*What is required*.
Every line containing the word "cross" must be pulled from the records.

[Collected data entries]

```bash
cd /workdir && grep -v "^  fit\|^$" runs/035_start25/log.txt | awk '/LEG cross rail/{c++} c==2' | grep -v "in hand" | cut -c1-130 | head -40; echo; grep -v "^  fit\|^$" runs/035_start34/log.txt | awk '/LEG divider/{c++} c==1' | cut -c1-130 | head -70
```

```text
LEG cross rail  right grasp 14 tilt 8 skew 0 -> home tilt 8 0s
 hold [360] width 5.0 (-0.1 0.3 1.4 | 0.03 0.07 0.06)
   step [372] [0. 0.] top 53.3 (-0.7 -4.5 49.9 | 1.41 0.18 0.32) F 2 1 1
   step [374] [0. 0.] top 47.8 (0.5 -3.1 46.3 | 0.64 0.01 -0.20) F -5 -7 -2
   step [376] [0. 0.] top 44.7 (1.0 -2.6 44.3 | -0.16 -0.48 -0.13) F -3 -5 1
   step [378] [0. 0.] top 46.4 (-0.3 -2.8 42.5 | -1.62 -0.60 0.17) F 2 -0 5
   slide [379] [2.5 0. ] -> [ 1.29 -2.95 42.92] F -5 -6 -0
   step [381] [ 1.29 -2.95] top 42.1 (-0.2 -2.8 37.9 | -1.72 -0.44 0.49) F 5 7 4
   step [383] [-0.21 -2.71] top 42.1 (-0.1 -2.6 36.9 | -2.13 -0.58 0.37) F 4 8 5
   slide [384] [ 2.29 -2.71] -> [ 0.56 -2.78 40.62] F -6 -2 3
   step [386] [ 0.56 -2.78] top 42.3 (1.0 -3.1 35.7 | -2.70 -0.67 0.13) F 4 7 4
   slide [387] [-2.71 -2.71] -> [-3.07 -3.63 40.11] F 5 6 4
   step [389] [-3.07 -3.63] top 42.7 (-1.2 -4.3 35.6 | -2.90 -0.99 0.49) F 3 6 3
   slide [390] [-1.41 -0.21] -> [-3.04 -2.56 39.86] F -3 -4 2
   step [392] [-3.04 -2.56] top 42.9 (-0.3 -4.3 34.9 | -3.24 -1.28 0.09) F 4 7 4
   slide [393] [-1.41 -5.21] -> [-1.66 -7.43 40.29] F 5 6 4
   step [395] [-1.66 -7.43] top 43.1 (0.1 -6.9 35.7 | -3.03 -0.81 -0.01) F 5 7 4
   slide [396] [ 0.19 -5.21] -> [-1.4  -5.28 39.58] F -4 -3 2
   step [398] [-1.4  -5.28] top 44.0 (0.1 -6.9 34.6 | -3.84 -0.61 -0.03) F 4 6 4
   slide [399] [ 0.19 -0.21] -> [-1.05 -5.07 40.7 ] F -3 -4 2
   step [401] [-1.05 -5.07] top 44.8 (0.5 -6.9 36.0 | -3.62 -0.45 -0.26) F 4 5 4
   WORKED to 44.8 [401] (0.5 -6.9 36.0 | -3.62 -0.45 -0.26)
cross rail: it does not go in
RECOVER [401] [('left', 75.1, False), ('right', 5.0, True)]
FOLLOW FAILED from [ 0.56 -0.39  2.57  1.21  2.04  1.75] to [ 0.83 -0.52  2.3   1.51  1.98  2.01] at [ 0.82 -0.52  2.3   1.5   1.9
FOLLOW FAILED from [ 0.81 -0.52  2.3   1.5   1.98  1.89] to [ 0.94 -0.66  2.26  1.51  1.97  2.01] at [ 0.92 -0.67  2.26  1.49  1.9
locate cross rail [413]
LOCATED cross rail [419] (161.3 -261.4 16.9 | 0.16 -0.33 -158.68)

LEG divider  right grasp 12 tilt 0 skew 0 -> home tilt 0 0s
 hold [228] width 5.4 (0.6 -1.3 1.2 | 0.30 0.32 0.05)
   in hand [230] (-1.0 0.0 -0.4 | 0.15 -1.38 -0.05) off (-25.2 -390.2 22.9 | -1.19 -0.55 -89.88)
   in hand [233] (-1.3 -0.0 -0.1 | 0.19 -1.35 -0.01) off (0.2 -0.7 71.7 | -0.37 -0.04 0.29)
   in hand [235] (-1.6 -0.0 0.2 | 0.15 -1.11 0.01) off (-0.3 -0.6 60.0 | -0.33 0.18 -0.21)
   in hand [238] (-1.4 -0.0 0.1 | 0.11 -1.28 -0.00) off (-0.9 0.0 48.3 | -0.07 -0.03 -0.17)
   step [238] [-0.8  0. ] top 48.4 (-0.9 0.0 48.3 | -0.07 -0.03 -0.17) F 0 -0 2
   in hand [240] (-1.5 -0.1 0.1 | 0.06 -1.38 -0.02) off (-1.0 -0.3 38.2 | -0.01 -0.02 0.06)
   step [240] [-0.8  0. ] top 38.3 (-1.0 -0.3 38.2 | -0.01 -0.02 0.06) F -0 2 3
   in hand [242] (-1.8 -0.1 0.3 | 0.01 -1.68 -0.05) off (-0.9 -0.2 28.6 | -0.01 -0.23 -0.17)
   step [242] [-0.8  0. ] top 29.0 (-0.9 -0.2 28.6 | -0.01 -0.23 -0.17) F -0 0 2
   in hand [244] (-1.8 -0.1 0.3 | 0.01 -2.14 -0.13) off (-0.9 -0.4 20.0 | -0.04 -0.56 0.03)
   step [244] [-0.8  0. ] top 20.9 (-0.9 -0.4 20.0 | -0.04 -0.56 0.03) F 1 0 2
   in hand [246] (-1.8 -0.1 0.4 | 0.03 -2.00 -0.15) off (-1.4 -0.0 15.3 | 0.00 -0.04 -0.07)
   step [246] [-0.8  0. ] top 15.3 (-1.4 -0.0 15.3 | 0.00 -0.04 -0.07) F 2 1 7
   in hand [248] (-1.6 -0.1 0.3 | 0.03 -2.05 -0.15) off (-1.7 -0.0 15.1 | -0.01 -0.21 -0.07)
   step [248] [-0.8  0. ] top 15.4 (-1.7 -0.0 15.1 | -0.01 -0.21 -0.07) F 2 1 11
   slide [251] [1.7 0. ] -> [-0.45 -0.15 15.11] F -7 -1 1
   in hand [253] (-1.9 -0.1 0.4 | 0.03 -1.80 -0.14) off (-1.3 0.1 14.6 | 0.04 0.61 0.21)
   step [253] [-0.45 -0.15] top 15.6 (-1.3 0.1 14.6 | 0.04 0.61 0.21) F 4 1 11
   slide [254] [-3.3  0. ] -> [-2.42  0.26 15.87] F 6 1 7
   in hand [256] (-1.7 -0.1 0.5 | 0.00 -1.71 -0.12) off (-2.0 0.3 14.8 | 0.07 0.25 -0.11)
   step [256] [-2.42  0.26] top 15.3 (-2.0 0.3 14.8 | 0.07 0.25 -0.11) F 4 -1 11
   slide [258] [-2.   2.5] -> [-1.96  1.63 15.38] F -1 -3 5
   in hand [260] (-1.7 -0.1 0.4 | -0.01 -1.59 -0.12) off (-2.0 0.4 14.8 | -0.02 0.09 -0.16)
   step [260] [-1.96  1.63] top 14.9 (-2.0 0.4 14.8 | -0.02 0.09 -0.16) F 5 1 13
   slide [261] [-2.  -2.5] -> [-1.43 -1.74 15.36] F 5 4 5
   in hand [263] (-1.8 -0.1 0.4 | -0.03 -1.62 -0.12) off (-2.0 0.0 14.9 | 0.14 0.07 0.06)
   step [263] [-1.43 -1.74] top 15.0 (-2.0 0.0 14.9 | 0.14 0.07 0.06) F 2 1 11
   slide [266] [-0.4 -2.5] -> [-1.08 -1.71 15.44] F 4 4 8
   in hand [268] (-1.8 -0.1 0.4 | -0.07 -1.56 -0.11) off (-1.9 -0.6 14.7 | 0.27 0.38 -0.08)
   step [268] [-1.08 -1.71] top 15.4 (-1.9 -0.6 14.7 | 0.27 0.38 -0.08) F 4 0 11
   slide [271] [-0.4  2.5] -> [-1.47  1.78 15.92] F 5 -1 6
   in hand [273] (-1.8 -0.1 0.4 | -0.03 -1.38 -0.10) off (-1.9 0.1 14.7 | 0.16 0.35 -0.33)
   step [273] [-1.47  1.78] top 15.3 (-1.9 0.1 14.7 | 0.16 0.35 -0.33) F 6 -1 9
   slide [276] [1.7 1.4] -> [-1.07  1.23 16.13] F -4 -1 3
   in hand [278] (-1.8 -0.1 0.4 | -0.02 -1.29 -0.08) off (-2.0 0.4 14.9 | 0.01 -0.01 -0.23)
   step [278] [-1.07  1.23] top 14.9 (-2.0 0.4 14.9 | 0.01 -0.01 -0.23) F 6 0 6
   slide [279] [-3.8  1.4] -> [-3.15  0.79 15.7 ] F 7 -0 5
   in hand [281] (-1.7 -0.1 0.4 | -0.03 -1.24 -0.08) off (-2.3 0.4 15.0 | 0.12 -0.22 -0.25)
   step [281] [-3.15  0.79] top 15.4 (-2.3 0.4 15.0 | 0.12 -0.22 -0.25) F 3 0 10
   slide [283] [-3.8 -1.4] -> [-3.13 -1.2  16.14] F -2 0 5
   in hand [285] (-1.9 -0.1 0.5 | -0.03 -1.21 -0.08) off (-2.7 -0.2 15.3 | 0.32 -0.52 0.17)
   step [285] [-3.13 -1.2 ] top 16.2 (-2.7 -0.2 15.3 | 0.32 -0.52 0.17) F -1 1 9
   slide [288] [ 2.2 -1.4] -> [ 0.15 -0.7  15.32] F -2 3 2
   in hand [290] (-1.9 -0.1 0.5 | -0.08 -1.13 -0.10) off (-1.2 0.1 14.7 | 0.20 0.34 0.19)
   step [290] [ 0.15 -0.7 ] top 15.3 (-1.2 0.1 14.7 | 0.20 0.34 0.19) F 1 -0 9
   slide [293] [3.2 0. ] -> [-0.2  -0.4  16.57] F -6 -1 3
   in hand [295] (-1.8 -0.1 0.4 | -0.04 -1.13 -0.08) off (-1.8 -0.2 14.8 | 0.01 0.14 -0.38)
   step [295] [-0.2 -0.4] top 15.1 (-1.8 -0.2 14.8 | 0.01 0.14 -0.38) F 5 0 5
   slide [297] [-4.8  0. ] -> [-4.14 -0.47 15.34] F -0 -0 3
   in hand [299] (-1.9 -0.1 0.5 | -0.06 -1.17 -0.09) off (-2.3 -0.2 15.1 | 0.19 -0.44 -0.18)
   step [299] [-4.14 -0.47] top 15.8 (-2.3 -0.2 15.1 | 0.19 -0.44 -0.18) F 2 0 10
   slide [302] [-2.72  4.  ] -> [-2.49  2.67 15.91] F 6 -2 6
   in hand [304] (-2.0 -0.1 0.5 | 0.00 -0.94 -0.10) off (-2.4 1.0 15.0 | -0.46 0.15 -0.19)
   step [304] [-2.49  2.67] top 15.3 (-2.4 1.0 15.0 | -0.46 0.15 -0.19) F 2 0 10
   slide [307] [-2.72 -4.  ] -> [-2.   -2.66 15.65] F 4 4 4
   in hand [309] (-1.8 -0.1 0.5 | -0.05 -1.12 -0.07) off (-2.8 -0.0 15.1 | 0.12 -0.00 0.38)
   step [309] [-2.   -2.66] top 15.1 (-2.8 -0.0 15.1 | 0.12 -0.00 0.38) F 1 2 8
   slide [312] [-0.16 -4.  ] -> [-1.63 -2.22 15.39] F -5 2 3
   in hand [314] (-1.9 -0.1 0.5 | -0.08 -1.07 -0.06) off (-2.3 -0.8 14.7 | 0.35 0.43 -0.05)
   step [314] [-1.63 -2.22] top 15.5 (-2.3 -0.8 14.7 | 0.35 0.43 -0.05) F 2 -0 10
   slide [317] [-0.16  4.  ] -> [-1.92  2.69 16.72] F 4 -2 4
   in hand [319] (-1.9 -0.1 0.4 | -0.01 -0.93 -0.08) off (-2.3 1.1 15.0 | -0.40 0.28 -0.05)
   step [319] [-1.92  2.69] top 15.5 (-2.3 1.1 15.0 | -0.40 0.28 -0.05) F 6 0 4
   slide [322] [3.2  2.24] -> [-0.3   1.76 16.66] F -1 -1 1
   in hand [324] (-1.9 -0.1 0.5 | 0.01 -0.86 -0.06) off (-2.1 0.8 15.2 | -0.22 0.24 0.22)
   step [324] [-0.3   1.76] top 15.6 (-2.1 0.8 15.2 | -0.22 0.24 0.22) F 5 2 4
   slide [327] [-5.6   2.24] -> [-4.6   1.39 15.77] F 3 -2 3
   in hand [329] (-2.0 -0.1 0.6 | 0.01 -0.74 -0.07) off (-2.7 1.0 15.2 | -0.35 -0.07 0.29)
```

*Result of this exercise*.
cd /workdir && grep -v "^  fit\|^$" runs/035_start25/log.txt | awk '/LEG cross rail/{c++} c==2' | grep -v "in hand" | cut -c1-130 | head -40; echo; grep -v "^  fit\|^$" runs/035_start34/log.txt | awk '/LEG divider/{c++} c==1' | cut -c1-130 | head -70
LEG cross rail  right grasp 14 tilt 8 skew 0 -> home tilt 8 0s
cross rail: it does not go in
locate cross rail [413]
LOCATED cross rail [419] (161.3 -261.4 16.9 | 0.16 -0.33 -158.68)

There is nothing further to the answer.